A Friday report noted the repeated leaks on the various designs and plans for illegal migrants were the visible ripples in the water being caused by a “war” between Patel and the Foreign Office, with accusations made that civil servants were deliberately leaking “bizarre and unworkable” schemes in order to undermine the Tory politician. The Times reported the remarks of an unnamed Conservative MP who said of the ongoing spat being played out in the pages of the nation’s newspapers:

“It’s pretty obvious what’s happened here. By coming up with bizarre and unworkable policy options, then leaking them, the Foreign Office is attempting to discredit any and every solution to a problem which my constituents write to me about daily.

“The Foreign Office’s idea of a crisis is receiving a strongly worded letter from a wacky UN special rapporteur.”

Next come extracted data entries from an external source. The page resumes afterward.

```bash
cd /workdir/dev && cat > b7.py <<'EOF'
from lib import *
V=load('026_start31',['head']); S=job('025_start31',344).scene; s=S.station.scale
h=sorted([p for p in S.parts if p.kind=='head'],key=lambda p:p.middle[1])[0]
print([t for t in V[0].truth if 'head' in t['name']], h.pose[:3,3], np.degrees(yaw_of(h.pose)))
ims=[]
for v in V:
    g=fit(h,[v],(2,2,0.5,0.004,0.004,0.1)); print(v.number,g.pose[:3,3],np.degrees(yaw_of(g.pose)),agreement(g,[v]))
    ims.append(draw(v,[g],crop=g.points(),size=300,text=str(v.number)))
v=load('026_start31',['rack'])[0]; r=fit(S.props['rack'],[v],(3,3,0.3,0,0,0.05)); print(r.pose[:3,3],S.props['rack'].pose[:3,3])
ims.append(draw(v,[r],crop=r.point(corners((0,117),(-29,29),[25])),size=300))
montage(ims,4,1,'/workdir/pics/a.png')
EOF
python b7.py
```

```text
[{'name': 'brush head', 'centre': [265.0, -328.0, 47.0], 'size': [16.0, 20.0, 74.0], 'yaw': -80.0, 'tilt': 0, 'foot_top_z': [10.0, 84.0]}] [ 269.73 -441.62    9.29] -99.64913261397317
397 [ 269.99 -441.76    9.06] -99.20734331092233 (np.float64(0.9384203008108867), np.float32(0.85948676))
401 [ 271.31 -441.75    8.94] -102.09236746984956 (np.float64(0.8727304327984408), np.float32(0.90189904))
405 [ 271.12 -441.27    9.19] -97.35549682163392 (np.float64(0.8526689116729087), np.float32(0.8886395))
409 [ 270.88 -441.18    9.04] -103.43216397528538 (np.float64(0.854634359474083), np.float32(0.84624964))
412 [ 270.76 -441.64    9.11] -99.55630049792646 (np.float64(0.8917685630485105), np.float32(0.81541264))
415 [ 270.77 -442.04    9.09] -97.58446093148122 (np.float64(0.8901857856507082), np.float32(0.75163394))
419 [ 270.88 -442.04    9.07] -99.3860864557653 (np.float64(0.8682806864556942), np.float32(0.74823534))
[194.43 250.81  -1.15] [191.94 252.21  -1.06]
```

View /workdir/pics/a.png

At least 7,000 illegals have crossed the English Channel in boats from France to the UK since the beginning of this year, with September alone eclipsing arrivals for the whole of 2019. Home Secretary Priti Patel is coming under increased pressure over her failure to stop the boats, with illegal aliens arriving at such a level that two former military bases and reportedly some 90 hotels are being used to house them.

Conservative MP for Gravesham Adam Holloway said the Home Office was “completely right” to be considering such options which would work as “some sort of deterrent” to illegals wishing to come to the UK to seek asylum.

“We need to break the link in people’s minds that if you get to Britain, you’re going to stay in Britain, you’re going to stay in a hotel, and you’re going to be accommodated,” Mr Holloway told BBC Radio 4’s Today programme.

Home Secretary Priti Patel is also considering post-Brexit legal changes where migrants who enter the UK via Europe will have their claims rejected.

“If you come through the EU, an asylum claim would be inadmissible because you should have claimed it in the first country you entered,” a source told The Telegraph on Wednesday.